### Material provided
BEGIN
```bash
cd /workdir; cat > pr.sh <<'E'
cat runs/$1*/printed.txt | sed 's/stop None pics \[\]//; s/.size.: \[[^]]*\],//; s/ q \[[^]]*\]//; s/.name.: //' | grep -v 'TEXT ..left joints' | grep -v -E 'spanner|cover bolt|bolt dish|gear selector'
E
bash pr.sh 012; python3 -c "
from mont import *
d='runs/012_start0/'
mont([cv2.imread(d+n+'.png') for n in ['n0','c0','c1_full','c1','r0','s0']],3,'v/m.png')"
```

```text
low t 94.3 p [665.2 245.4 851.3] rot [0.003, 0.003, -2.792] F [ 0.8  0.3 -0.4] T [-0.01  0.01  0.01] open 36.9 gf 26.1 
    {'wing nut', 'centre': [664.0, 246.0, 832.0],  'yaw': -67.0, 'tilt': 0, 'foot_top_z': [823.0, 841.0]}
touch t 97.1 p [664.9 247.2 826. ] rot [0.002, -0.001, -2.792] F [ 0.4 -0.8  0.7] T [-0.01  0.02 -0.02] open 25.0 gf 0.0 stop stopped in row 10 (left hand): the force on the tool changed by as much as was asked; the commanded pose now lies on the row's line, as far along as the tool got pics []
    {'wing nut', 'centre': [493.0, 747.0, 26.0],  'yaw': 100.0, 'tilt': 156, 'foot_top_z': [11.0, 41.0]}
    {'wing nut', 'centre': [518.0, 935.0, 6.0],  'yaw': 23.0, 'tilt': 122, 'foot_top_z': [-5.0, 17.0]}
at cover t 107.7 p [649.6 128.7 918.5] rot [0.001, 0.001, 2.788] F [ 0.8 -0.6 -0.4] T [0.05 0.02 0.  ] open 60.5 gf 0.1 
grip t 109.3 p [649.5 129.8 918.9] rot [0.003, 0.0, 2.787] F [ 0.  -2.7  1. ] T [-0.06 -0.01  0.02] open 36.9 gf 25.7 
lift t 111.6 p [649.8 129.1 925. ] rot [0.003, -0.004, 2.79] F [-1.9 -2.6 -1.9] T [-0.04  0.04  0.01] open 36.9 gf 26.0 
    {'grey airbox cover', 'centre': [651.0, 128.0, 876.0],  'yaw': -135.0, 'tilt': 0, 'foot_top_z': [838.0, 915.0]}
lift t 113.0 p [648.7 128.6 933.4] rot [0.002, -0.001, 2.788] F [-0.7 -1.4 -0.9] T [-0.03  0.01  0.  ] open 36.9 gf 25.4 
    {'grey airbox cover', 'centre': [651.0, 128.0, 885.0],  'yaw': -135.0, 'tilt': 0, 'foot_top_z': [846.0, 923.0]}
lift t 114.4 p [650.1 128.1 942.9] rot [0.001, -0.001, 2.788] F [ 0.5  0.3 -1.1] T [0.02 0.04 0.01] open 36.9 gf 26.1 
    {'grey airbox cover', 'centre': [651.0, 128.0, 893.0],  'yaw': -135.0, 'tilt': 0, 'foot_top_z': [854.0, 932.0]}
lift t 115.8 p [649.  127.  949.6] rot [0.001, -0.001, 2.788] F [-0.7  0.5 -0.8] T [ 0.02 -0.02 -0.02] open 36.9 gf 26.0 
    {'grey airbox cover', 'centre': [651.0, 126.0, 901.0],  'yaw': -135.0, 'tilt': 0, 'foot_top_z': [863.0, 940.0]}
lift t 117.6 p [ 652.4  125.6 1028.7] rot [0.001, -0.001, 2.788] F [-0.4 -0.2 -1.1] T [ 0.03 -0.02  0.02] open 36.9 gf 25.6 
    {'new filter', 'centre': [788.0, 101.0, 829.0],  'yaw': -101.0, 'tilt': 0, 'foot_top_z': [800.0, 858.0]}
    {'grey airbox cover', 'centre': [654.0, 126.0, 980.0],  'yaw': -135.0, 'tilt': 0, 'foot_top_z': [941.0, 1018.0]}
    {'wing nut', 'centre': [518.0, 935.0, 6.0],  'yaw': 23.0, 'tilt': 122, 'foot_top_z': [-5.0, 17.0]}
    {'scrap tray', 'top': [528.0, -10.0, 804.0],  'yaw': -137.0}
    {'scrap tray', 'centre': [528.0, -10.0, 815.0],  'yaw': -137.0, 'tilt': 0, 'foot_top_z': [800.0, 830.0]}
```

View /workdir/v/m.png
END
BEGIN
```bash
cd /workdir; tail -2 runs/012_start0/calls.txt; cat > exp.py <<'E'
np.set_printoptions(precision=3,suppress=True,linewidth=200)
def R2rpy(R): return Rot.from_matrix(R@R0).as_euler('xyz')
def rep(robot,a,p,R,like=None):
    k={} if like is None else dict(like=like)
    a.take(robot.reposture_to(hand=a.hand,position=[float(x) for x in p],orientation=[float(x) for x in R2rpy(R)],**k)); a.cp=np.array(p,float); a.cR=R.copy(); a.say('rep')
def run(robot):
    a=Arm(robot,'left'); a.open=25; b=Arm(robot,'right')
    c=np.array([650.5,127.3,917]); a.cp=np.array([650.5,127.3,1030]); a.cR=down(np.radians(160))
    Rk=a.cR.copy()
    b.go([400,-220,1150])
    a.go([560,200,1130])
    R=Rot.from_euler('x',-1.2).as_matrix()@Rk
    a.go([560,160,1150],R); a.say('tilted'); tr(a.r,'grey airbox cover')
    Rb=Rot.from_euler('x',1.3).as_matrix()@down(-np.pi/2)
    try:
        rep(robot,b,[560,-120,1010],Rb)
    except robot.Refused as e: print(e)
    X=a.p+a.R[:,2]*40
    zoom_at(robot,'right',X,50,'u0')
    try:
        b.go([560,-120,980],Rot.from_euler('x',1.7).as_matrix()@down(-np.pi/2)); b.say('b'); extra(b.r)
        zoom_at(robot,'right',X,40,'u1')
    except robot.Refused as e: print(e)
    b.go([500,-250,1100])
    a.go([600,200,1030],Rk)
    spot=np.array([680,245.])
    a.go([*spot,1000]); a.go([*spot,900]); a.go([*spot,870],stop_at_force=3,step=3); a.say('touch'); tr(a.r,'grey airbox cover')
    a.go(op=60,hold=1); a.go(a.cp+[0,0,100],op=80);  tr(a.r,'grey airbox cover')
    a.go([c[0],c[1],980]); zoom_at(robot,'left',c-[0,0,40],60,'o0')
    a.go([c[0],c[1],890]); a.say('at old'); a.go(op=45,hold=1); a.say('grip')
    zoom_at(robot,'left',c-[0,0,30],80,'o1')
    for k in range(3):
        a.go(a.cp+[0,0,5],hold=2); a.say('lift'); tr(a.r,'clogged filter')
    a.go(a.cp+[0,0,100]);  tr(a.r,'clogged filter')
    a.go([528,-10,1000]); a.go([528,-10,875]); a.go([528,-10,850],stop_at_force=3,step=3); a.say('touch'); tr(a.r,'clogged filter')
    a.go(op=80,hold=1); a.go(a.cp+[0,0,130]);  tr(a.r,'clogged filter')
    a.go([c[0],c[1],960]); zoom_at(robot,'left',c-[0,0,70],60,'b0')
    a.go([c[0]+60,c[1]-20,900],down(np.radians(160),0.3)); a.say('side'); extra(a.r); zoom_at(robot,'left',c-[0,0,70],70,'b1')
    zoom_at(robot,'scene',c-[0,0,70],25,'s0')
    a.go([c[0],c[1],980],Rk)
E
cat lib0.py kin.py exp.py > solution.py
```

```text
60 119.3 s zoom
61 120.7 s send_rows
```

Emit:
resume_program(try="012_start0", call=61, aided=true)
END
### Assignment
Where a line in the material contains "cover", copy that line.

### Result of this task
cat runs/$1*/printed.txt | sed 's/stop None pics \[\]//; s/.size.: \[[^]]*\],//; s/ q \[[^]]*\]//; s/.name.: //' | grep -v 'TEXT ..left joints' | grep -v -E 'spanner|cover bolt|bolt dish|gear selector'
at cover t 107.7 p [649.6 128.7 918.5] rot [0.001, 0.001, 2.788] F [ 0.8 -0.6 -0.4] T [0.05 0.02 0.  ] open 60.5 gf 0.1 
    {'grey airbox cover', 'centre': [651.0, 128.0, 876.0],  'yaw': -135.0, 'tilt': 0, 'foot_top_z': [838.0, 915.0]}
    {'grey airbox cover', 'centre': [651.0, 128.0, 885.0],  'yaw': -135.0, 'tilt': 0, 'foot_top_z': [846.0, 923.0]}
    {'grey airbox cover', 'centre': [651.0, 128.0, 893.0],  'yaw': -135.0, 'tilt': 0, 'foot_top_z': [854.0, 932.0]}
    {'grey airbox cover', 'centre': [651.0, 126.0, 901.0],  'yaw': -135.0, 'tilt': 0, 'foot_top_z': [863.0, 940.0]}
    {'grey airbox cover', 'centre': [654.0, 126.0, 980.0],  'yaw': -135.0, 'tilt': 0, 'foot_top_z': [941.0, 1018.0]}
    a.go([560,160,1150],R); a.say('tilted'); tr(a.r,'grey airbox cover')
    a.go([*spot,1000]); a.go([*spot,900]); a.go([*spot,870],stop_at_force=3,step=3); a.say('touch'); tr(a.r,'grey airbox cover')
    a.go(op=60,hold=1); a.go(a.cp+[0,0,100],op=80);  tr(a.r,'grey airbox cover')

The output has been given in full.